I fautori del paleocontatto, ritengono che siano presenti parecchie testimonianze della loro teoria in siti archeologici o rovine di antiche costruzioni e proprio il particolare ingegno e l’alta tecnologia di alcune strutture, sarebbe la testimonianza che l’uomo dell’epoca non può aver agito da solo e con i mezzi a disposizione all’epoca. Tra le zone archeologiche indicate dai clipeologi (dal latino clipeus, disco), come zone con evidente influenza di civiltà extraterrestri, vi sono ovviamente le piramidi di Giza in Egitto, il sito archeologico di Baalbek in Libano, Yonaguni in Giappone, i geoglifi nel deserto di Nazca in Perù e i monoliti di Stonehenge in Inghilterra. I teorici della paleo ufologia, sostengono che in molti brani di testi sacri, come la “nostra” Bibbia o gli scritti sumeri, Epopea di Gilgamesh, si possono intravedere chiari ed evidenti descrizioni di contatti delle antiche popolazioni terrestri con civiltà aliene. Di tutto ciò non vi è però alcuna prova scientifica, ma solo supposizioni dei sostenitori della teoria degli antichi astronauti.

Alcuni tenaci sostenitori della teoria, hanno via via cambiato idea, questo è anche il caso dell’egittologo inglese Alan F. Alford che inizialmente appoggiava la teoria di Sitchin, basata sulla creazione non religiosa dell’uomo, ma ad opera di creature aliene. Lo studioso britannico, infatti ritratta le sue idee sostenendo che le figure di divinità che scendono dal cielo, non è la rappresentazione di extraterrestri che approdano al nostro pianeta, bensì la raffigurazione della leggenda del cataclisma che nell’antichità era alla base di molte religioni e soprattutto di quelle orientali.

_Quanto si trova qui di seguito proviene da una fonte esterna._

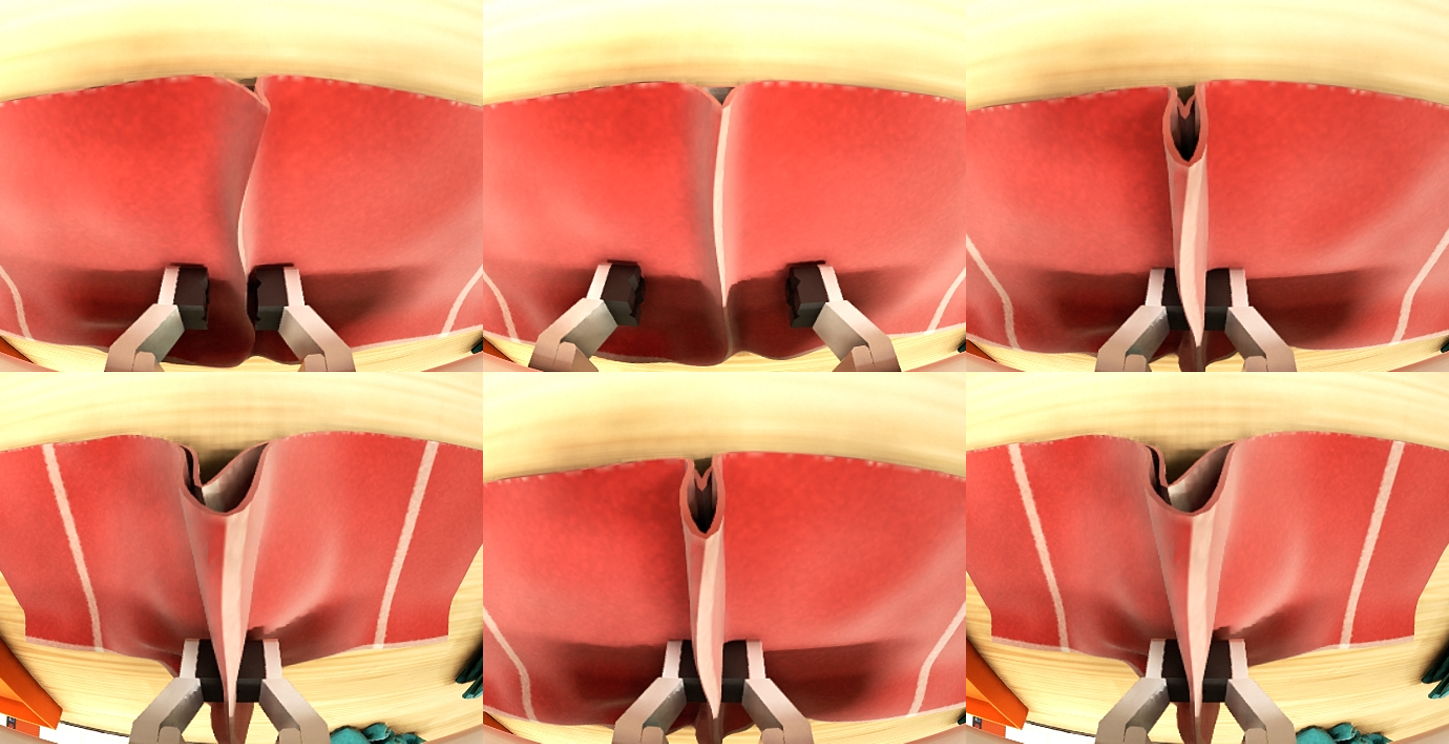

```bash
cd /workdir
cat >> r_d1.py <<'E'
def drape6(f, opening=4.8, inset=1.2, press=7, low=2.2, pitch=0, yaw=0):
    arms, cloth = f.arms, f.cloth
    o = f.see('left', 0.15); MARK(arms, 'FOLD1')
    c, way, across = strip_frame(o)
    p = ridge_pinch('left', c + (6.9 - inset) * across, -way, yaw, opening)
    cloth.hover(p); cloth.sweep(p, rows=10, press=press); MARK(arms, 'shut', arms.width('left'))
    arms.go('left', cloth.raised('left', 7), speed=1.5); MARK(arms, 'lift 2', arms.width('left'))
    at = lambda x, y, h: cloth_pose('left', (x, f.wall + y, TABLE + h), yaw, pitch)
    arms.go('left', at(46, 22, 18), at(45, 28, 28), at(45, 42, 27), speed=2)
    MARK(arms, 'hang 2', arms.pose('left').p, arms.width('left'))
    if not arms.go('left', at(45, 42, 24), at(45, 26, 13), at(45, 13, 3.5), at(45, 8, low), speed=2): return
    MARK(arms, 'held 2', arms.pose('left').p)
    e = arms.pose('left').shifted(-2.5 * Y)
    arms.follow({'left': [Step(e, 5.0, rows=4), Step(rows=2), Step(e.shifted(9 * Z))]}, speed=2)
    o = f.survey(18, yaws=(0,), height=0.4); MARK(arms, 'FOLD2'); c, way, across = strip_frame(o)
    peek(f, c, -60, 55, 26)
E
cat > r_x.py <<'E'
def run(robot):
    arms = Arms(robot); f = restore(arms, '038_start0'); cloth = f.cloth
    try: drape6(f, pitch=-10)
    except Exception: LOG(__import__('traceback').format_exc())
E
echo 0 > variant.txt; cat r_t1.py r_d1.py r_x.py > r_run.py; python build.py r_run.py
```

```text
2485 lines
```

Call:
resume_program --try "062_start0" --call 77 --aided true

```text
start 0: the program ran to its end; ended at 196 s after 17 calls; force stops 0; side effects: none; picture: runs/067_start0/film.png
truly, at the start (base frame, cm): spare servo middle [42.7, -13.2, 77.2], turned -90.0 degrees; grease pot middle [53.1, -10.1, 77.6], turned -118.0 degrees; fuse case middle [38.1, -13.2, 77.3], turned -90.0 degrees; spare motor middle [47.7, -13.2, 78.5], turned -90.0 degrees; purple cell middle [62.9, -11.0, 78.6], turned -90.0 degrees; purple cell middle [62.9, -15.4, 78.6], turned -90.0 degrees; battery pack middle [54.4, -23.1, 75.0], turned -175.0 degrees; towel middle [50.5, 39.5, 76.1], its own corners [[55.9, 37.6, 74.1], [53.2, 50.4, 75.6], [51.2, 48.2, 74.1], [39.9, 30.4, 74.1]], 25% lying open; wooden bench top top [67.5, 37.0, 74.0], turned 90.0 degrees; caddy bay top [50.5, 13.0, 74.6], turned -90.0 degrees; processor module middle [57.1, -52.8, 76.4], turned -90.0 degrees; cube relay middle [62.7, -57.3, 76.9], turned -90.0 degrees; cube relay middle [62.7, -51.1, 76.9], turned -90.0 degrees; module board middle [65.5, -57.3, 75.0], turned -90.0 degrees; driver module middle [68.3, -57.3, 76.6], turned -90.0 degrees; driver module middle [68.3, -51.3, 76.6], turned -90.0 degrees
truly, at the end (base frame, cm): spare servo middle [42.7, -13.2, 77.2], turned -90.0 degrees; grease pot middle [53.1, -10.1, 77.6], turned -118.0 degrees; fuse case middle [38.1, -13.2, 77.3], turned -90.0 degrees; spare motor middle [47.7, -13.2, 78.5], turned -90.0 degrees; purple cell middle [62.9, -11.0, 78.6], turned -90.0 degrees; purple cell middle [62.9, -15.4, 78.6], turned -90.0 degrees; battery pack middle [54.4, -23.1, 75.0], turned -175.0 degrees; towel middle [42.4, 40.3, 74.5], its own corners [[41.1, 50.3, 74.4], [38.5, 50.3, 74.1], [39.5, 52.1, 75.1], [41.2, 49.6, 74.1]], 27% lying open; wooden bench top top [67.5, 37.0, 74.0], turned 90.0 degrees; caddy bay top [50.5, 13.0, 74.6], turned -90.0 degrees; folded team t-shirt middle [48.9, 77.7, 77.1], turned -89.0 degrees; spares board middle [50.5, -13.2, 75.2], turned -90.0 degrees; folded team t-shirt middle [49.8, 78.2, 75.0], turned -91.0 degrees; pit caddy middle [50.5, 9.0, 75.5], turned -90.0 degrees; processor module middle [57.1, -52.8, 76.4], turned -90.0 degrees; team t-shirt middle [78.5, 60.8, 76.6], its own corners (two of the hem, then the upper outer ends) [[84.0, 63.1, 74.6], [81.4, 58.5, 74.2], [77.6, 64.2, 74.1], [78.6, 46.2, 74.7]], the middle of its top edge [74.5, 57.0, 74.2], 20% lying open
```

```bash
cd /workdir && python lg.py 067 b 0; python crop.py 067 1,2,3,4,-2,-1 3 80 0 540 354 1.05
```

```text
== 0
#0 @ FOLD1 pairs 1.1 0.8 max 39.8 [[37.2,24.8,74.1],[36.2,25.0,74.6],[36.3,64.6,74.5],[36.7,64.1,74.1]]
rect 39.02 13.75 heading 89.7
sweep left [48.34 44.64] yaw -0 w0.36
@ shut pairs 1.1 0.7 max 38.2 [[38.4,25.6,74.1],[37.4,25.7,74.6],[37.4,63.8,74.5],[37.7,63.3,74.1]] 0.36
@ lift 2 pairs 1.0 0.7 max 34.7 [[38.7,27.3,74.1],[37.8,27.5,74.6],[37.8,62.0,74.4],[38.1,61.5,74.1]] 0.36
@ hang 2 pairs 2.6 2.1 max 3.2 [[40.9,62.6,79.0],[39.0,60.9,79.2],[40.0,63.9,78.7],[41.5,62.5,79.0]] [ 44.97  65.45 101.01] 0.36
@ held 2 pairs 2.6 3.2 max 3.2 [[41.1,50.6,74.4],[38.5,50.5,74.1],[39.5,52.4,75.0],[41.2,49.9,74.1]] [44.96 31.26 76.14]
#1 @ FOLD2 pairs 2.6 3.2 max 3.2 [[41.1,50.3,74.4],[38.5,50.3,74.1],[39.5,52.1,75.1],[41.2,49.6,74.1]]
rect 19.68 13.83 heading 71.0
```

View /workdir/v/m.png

Si è creato un grande scontro negli ultimi decenni, tra la comunità cristiana fautrice del creazionismo e i fautori delle idee sugli antichi astronauti, come nel caso lo scrittore creazionista australiano, Clifford A. Wilson che con il suo libro: “Crash Go the Chariots” vuole smontare tutte le teorie del in cui ha tentato di screditare tutte le indicazioni fornite nel libro dell’archeologo svizzero von Däniken “Gli extraterrestri torneranno?” Grande sostenitore della teoria del paleocontatto.